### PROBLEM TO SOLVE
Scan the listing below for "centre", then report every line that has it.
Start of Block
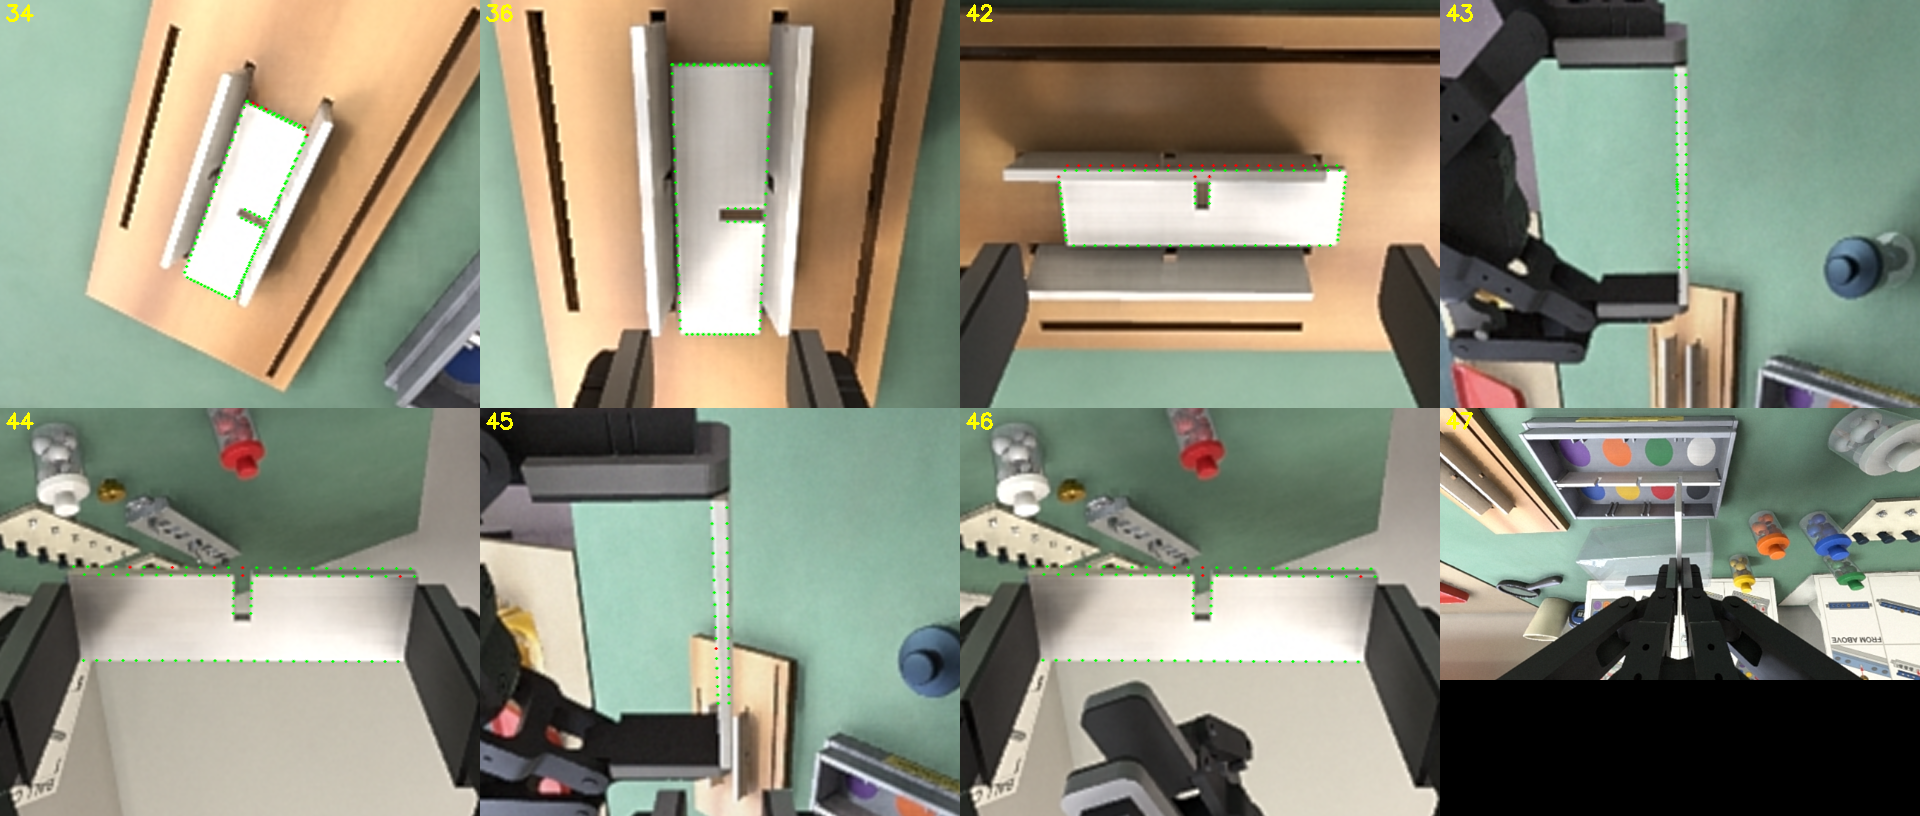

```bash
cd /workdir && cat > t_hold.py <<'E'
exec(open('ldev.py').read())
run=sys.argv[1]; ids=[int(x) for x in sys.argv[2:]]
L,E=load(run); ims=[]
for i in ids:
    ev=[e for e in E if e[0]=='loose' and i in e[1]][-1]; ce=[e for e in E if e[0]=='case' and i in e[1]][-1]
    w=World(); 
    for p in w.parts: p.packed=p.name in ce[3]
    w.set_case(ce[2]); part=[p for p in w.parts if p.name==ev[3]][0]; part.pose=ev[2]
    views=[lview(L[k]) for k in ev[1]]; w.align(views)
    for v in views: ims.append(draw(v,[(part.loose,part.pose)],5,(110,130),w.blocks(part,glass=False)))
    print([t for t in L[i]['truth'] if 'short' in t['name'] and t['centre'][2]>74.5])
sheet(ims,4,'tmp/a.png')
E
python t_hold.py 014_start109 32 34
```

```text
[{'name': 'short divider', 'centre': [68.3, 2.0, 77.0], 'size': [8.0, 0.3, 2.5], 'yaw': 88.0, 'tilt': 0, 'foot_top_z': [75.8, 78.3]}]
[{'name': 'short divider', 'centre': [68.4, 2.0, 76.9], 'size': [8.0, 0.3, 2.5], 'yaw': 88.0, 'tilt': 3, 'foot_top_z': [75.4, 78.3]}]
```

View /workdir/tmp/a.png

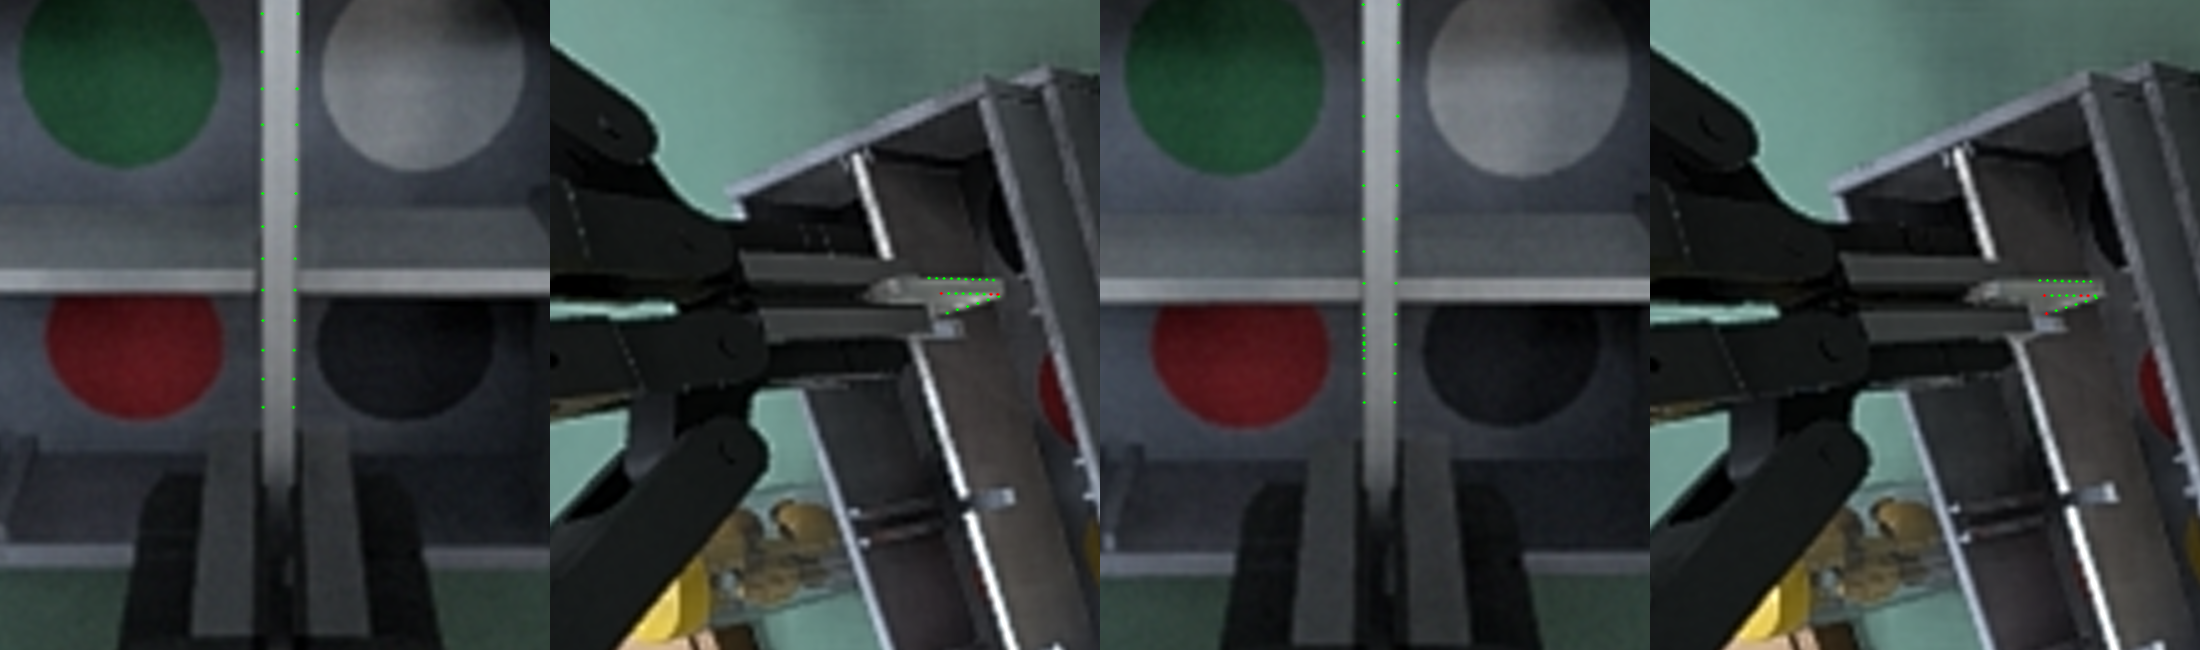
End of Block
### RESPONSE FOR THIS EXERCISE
    print([t for t in L[i]['truth'] if 'short' in t['name'] and t['centre'][2]>74.5])
[{'name': 'short divider', 'centre': [68.3, 2.0, 77.0], 'size': [8.0, 0.3, 2.5], 'yaw': 88.0, 'tilt': 0, 'foot_top_z': [75.8, 78.3]}]
[{'name': 'short divider', 'centre': [68.4, 2.0, 76.9], 'size': [8.0, 0.3, 2.5], 'yaw': 88.0, 'tilt': 3, 'foot_top_z': [75.4, 78.3]}]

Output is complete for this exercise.